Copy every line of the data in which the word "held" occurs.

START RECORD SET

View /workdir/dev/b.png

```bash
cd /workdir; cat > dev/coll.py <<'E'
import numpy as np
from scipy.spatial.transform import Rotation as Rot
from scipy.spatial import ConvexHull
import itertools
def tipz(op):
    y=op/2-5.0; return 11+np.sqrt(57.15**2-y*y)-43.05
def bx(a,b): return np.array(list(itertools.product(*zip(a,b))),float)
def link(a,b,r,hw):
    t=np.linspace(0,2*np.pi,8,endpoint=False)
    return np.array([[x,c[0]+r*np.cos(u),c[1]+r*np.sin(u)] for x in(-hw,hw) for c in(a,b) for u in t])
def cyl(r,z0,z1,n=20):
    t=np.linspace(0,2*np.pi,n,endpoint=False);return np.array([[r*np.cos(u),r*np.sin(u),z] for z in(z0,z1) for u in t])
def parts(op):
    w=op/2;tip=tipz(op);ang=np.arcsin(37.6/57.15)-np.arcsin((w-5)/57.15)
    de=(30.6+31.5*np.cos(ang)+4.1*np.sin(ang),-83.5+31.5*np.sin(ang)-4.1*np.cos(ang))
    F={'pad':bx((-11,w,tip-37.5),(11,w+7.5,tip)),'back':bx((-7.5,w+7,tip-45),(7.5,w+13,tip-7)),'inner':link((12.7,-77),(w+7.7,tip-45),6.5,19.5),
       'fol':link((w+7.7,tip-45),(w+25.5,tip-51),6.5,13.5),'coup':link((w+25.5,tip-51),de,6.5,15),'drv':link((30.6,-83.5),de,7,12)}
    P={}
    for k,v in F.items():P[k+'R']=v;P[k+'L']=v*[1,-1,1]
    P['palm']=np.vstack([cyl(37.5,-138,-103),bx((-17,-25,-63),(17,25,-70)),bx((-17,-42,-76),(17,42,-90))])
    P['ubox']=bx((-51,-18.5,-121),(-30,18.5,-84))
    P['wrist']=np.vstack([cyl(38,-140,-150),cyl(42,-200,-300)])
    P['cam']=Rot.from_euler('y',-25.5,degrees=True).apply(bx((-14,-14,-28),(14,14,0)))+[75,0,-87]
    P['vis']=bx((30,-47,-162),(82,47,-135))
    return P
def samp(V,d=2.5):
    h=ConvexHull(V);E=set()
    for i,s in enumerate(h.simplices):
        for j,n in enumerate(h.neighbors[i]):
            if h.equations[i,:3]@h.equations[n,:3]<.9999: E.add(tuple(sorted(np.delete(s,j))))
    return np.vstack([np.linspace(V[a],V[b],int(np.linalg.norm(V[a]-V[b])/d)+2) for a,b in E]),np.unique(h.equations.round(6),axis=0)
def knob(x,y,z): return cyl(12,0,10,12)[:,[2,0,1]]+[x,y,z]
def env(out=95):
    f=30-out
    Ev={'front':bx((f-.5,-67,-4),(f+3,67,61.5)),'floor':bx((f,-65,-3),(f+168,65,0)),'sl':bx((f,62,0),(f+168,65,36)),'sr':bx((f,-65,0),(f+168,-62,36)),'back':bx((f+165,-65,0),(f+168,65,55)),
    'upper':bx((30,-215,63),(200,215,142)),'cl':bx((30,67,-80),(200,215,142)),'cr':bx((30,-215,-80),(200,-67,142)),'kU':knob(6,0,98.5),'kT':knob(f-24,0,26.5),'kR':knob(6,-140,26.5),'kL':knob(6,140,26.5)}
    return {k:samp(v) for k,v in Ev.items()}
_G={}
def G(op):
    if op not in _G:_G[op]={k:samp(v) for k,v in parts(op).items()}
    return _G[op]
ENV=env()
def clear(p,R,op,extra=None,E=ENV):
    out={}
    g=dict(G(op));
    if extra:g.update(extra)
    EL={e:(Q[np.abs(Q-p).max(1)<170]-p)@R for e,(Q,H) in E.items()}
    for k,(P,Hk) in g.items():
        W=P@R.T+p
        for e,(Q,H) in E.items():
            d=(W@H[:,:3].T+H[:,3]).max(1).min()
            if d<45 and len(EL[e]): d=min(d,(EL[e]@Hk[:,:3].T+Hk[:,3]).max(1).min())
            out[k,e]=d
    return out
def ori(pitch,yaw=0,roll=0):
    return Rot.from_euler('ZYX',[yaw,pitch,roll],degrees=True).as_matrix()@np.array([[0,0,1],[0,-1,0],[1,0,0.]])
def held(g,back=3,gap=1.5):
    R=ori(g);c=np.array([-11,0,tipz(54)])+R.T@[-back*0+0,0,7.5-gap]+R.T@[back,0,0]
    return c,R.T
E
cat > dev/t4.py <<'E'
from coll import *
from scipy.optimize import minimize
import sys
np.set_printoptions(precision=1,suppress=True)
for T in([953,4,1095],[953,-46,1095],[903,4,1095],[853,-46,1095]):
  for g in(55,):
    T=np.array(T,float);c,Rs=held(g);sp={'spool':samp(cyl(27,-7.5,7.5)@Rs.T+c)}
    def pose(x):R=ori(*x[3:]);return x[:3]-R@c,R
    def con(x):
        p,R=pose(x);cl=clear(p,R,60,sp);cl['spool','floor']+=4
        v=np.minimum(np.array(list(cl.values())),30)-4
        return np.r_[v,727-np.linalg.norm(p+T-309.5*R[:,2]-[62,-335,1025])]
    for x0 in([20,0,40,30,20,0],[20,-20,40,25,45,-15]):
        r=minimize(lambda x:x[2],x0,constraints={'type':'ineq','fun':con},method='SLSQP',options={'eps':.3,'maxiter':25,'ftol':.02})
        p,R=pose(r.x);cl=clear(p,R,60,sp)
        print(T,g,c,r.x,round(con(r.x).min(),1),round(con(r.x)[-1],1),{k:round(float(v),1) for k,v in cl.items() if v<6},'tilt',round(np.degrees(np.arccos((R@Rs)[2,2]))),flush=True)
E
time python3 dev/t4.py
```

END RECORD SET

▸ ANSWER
def held(g,back=3,gap=1.5):
    T=np.array(T,float);c,Rs=held(g);sp={'spool':samp(cyl(27,-7.5,7.5)@Rs.T+c)}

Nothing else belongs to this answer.